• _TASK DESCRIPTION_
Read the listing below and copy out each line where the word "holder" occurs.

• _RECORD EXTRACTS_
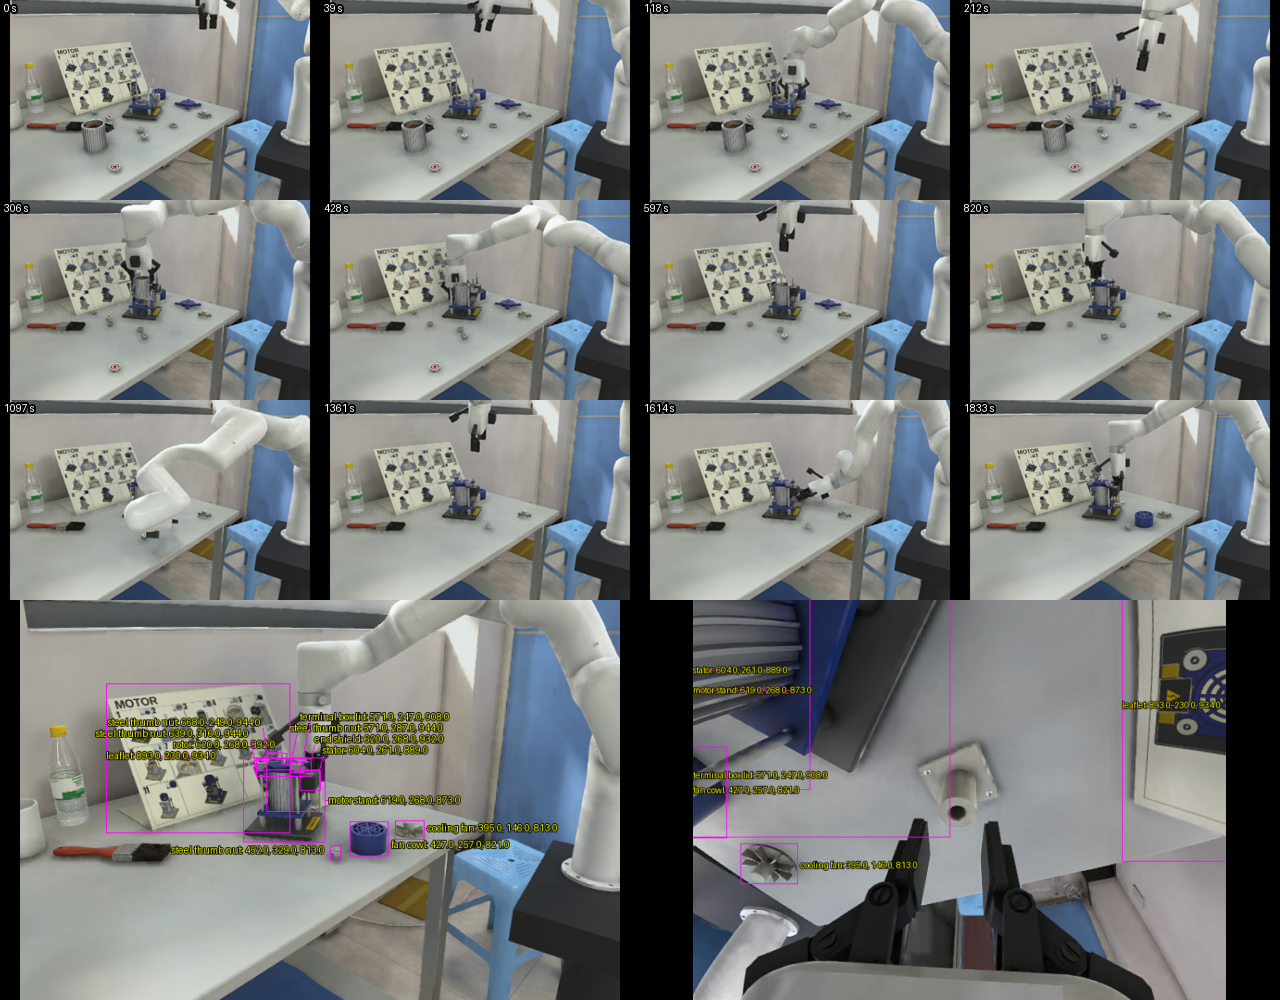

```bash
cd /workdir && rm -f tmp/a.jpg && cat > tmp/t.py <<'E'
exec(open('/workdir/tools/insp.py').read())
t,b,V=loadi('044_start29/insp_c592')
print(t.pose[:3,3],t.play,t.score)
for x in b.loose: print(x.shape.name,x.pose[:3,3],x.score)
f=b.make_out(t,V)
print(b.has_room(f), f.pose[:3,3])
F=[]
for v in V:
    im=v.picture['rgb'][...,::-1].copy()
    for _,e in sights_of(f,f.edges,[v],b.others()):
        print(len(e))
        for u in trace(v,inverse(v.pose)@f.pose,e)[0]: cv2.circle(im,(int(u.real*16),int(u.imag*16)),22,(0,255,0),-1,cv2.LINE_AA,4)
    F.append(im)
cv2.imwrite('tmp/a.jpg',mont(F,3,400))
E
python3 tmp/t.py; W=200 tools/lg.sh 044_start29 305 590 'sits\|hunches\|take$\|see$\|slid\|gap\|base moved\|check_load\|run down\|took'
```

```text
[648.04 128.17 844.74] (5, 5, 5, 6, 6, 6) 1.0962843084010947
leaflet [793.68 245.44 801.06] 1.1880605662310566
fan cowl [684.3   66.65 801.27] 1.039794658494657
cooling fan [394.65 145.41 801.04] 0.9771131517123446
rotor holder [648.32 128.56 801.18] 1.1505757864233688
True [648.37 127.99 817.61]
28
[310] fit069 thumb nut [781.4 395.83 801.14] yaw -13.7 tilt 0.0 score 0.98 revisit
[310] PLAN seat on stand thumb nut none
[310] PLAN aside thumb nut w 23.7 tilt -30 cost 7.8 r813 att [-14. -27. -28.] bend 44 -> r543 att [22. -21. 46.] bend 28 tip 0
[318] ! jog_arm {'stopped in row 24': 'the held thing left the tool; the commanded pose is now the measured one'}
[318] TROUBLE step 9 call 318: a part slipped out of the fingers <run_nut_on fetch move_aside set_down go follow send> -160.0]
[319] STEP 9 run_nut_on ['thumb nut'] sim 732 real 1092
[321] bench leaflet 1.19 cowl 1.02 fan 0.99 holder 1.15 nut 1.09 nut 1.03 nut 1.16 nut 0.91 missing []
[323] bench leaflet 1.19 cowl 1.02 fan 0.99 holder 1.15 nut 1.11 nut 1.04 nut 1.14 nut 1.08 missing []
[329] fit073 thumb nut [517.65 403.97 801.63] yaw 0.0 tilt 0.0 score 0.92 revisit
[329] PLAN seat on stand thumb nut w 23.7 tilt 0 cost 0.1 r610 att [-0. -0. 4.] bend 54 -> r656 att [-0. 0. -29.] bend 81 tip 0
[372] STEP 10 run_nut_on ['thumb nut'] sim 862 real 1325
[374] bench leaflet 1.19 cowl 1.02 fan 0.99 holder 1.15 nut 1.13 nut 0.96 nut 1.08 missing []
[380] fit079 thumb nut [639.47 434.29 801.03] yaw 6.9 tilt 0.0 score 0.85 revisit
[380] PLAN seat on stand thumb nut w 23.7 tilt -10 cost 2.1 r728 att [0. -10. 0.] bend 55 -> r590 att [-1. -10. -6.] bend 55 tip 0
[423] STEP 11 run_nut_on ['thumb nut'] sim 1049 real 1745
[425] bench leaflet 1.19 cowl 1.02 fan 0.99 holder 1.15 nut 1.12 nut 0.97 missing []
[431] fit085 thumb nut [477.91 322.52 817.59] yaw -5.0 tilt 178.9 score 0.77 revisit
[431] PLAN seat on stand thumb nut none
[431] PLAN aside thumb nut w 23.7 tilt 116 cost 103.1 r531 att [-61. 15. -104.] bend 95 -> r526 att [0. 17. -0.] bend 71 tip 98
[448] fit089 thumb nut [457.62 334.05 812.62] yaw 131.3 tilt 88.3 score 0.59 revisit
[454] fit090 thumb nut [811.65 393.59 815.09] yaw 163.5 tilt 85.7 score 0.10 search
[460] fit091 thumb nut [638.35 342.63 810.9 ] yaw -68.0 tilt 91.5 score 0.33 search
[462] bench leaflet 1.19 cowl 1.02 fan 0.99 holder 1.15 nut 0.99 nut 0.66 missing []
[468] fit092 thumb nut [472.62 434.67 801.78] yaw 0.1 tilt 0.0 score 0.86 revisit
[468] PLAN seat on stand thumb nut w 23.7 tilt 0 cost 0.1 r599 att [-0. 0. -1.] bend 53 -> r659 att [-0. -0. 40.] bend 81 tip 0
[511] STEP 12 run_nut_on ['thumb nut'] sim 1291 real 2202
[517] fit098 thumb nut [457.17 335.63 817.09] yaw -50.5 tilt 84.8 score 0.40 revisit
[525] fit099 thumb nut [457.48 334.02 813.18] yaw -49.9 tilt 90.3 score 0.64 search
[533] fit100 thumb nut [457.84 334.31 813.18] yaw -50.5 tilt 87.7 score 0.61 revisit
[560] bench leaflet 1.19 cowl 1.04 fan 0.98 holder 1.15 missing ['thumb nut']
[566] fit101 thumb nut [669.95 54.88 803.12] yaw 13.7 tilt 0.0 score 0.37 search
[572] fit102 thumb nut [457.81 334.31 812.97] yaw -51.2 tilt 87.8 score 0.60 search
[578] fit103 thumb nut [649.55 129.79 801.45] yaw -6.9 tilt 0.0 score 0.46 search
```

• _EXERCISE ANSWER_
rotor holder [648.32 128.56 801.18] 1.1505757864233688
[321] bench leaflet 1.19 cowl 1.02 fan 0.99 holder 1.15 nut 1.09 nut 1.03 nut 1.16 nut 0.91 missing []
[323] bench leaflet 1.19 cowl 1.02 fan 0.99 holder 1.15 nut 1.11 nut 1.04 nut 1.14 nut 1.08 missing []
[374] bench leaflet 1.19 cowl 1.02 fan 0.99 holder 1.15 nut 1.13 nut 0.96 nut 1.08 missing []
[425] bench leaflet 1.19 cowl 1.02 fan 0.99 holder 1.15 nut 1.12 nut 0.97 missing []
[462] bench leaflet 1.19 cowl 1.02 fan 0.99 holder 1.15 nut 0.99 nut 0.66 missing []
[560] bench leaflet 1.19 cowl 1.04 fan 0.98 holder 1.15 missing ['thumb nut']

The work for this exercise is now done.